This example demonstrates Dynamo's **Prefill/Decode Disaggregated Serving** architecture, where the prefill and decode phases of LLM inference are separated into specialized workers for enhanced performance, improved resource utilization, and better scalability.
## What is P/D Disaggregated Serving?
Traditional LLM inference combines two distinct phases with different computational characteristics:
-**Prefill Phase**: Processes the entire input prompt to generate the KV cache (compute-bound)
-**Decode Phase**: Generates output tokens one by one using the KV cache (memory-bound)
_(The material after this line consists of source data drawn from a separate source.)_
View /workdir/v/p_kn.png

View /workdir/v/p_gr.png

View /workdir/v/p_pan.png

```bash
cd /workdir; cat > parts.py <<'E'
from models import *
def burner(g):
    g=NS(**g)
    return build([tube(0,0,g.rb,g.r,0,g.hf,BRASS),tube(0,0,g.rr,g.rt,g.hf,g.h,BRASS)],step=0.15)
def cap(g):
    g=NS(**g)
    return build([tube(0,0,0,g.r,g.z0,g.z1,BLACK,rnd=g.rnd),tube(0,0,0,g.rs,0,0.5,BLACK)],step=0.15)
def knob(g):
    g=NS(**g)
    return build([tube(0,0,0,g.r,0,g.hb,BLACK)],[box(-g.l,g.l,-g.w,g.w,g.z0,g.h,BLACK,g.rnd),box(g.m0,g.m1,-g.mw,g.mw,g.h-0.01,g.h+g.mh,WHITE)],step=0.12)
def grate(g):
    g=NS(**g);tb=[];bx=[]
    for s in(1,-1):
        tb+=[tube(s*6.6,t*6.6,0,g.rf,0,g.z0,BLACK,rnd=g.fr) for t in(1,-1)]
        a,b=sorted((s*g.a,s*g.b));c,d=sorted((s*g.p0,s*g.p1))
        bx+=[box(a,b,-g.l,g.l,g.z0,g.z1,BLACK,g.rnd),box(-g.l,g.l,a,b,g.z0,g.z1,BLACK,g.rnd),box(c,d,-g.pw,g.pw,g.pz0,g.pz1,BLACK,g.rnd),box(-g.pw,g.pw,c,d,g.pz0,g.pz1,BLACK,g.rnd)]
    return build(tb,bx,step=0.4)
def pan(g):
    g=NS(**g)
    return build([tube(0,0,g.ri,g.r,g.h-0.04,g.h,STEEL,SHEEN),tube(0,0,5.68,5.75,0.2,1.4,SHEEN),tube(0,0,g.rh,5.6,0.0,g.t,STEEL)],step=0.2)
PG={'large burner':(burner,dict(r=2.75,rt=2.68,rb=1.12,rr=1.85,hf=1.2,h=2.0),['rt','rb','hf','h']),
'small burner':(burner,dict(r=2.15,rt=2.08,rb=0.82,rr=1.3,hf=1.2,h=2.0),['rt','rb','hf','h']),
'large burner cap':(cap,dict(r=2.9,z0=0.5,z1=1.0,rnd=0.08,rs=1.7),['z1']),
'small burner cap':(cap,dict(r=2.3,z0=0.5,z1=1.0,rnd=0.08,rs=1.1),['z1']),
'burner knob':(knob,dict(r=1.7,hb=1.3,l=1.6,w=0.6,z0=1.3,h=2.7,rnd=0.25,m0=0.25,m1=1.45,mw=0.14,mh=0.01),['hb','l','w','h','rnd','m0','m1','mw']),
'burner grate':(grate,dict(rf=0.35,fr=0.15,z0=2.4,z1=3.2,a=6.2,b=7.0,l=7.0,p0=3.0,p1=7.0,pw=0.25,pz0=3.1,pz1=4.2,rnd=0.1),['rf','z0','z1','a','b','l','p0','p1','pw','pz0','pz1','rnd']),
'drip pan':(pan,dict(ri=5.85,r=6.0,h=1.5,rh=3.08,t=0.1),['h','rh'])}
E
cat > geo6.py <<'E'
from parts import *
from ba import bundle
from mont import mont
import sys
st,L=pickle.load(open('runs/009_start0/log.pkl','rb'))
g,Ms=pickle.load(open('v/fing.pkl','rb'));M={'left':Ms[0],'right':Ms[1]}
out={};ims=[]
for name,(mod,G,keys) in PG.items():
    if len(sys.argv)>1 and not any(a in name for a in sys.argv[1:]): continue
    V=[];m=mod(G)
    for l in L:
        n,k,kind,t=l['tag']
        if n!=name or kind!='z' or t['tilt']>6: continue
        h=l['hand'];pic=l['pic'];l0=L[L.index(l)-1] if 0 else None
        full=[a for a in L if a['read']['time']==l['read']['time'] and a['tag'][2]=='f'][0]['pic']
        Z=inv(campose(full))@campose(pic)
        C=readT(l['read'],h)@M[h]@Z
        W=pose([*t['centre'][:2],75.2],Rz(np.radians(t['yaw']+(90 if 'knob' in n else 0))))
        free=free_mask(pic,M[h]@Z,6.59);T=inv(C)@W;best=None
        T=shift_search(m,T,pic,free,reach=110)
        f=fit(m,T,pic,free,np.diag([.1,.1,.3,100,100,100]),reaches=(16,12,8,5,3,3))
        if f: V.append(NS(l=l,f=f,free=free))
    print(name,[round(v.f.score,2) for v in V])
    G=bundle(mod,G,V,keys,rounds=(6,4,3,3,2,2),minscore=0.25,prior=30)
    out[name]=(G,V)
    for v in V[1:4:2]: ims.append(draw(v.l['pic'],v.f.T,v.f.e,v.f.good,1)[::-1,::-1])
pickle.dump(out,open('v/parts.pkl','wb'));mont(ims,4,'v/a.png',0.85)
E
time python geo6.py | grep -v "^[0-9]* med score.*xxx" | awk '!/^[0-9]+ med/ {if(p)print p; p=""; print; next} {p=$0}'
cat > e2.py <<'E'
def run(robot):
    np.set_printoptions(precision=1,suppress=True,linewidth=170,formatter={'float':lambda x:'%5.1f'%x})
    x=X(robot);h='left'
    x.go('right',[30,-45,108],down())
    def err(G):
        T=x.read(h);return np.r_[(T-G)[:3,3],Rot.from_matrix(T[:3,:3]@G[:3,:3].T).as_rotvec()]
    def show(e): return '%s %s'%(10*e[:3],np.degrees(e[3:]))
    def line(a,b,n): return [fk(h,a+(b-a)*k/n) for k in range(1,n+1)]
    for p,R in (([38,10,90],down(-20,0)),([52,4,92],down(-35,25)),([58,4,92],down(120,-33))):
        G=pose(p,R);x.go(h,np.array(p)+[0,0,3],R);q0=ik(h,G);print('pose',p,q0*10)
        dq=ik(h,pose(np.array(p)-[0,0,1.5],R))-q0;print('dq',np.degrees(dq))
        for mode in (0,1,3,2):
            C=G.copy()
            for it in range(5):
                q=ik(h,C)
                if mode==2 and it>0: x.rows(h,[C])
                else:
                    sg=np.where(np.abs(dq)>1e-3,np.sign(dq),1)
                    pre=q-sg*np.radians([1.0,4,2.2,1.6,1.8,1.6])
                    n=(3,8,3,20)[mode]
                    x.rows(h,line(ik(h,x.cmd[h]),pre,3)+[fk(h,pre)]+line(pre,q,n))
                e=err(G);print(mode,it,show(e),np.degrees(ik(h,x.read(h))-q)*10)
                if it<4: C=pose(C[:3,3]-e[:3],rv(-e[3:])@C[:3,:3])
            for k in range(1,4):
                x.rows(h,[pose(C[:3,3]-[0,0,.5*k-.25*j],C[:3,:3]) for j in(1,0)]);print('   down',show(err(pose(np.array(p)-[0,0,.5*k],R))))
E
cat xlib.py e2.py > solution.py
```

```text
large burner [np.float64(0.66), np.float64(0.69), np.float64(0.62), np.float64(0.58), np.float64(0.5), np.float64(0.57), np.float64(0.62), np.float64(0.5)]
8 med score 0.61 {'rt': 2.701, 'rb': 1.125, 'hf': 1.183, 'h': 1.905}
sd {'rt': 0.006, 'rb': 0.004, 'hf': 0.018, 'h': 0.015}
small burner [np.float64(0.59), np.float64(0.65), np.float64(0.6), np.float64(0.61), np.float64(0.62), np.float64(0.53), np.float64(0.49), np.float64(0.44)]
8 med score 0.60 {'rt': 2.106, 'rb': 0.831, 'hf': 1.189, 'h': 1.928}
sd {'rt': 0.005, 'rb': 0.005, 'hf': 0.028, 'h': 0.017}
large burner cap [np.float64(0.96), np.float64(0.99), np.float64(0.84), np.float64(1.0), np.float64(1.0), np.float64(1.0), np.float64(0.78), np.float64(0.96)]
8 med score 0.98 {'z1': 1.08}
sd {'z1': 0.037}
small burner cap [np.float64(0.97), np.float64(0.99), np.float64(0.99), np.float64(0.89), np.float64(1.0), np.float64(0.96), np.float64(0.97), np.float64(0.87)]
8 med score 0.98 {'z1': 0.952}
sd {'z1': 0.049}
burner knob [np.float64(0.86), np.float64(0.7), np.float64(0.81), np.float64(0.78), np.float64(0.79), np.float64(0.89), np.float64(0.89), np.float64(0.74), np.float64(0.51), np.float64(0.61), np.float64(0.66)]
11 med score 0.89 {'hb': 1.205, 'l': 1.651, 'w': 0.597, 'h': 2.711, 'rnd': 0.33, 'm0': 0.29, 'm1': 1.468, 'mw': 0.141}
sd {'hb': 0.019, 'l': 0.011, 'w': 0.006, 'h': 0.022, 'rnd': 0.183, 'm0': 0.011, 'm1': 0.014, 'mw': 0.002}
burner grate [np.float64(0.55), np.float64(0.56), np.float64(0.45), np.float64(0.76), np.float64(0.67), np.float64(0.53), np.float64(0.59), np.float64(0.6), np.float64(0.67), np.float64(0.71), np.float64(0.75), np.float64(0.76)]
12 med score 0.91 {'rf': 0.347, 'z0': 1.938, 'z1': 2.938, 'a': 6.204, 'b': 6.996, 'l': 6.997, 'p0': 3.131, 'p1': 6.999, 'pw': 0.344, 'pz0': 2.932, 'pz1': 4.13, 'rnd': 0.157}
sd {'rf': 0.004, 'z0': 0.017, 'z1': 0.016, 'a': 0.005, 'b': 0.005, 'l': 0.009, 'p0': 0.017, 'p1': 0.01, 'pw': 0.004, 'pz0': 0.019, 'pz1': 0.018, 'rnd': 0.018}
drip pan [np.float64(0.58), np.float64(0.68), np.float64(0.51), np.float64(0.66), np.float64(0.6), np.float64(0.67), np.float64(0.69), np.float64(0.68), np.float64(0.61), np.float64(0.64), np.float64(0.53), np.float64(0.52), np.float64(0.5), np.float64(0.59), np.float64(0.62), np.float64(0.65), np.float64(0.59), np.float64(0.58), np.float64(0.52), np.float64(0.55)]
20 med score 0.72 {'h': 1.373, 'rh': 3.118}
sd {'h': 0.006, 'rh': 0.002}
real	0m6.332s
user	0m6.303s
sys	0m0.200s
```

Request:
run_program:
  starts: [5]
Dynamo's disaggregated architecture separates these phases into specialized workers:
-**Prefill Workers**: Optimized for high-throughput parallel processing of input tokens
-**Decode Workers**: Optimized for low-latency sequential token generation
This separation allows for:
-**Better Hardware Utilization**: Use different parallelism configurations optimized for each phase
-**Improved Scalability**: Scale prefill and decode workers independently based on workload
-**Enhanced Performance**: Eliminate head-of-line blocking where long prefills delay ongoing decodes
## Prerequisites
> [!NOTE]
> This example requires having at least 2 GPUs -- one for Prefill and one for Decode
Before running this example, ensure you have the following services running:
-**etcd**: A distributed key-value store used for service discovery and metadata storage
-**NATS**: A high-performance message broker for inter-component communication
You can start these services using Docker Compose:
```bash
docker compose -f deploy/metrics/docker-compose.yml up -d
```
## Components
-[Frontend](../../../components/frontend/README) - HTTP API endpoint that receives requests and forwards them to the decode worker
-[vLLM Prefill Worker](../../../components/backends/vllm/README) - Specialized worker for prefill phase execution
-[vLLM Decode Worker](../../../components/backends/vllm/README) - Specialized worker that handles requests and decides between local/remote prefill
```mermaid
---
title: Disaggregated Request Flow
---
flowchart TD
Client["Users/Clients<br/>(HTTP)"] --> Frontend["Frontend<br/>HTTP API endpoint<br/>(OpenAI Style)"]
- **Automatic Fallback**: When no prefill workers are available, decode workers handle everything locally
- **Transparent Operation**: Clients are unaware of whether requests are processed locally or disaggregated
This approach ensures the system remains operational regardless of configuration changes, automatically adapting to the available resources.
### 3. High-Performance KV Cache Transfer
The architecture relies on NVIDIA's NIXL (NVIDIA Inference Transfer Library) for efficient KV cache movement:
- **Direct GPU-to-GPU Transfer**: KV cache data moves directly between GPU memory without CPU involvement
- **Zero-Copy Operations**: Eliminates redundant memory copies for maximum efficiency
- **Automatic Transport Selection**: NIXL chooses the optimal transport (NVLink, InfiniBand, etc.) based on hardware topology
### 4. Request Flow
```mermaid
sequenceDiagram
participant Client
participant Decode as Decode Worker
participant Prefill as Prefill Worker
Client->>Decode: Send request
Decode->>Decode: Check prefill availability
alt Prefill workers available
Decode->>Prefill: Forward for prefill
Prefill->>Prefill: Compute KV cache
Note over Prefill,Decode: NIXL transfers KV cache
Prefill-->>Decode: Return control
Decode->>Decode: Generate tokens
else No prefill workers
Decode->>Decode: Prefill + Decode locally
end
Decode-->>Client: Stream response tokens
```
### 5. Key Benefits
This disaggregated architecture provides several advantages:
1. **Resource Optimization**: Each worker type can be optimized for its specific workload
2. **Independent Scaling**: Add prefill or decode workers based on workload characteristics
3. **Improved Latency**: Ongoing decode operations aren't blocked by new prefill requests
4. **Seamless Degradation**: System continues operating even without prefill workers
### 6. Operational Flexibility
The architecture supports various deployment patterns:
- **Single Node**: Prefill and decode workers on different GPUs of the same machine
- **Multi-Node**: Workers distributed across multiple machines for larger scale
- **Dynamic Scaling**: Add or remove workers without disrupting ongoing operations
By separating concerns and using efficient communication mechanisms, Dynamo achieves the performance benefits of disaggregation without the complexity typically associated with distributed systems.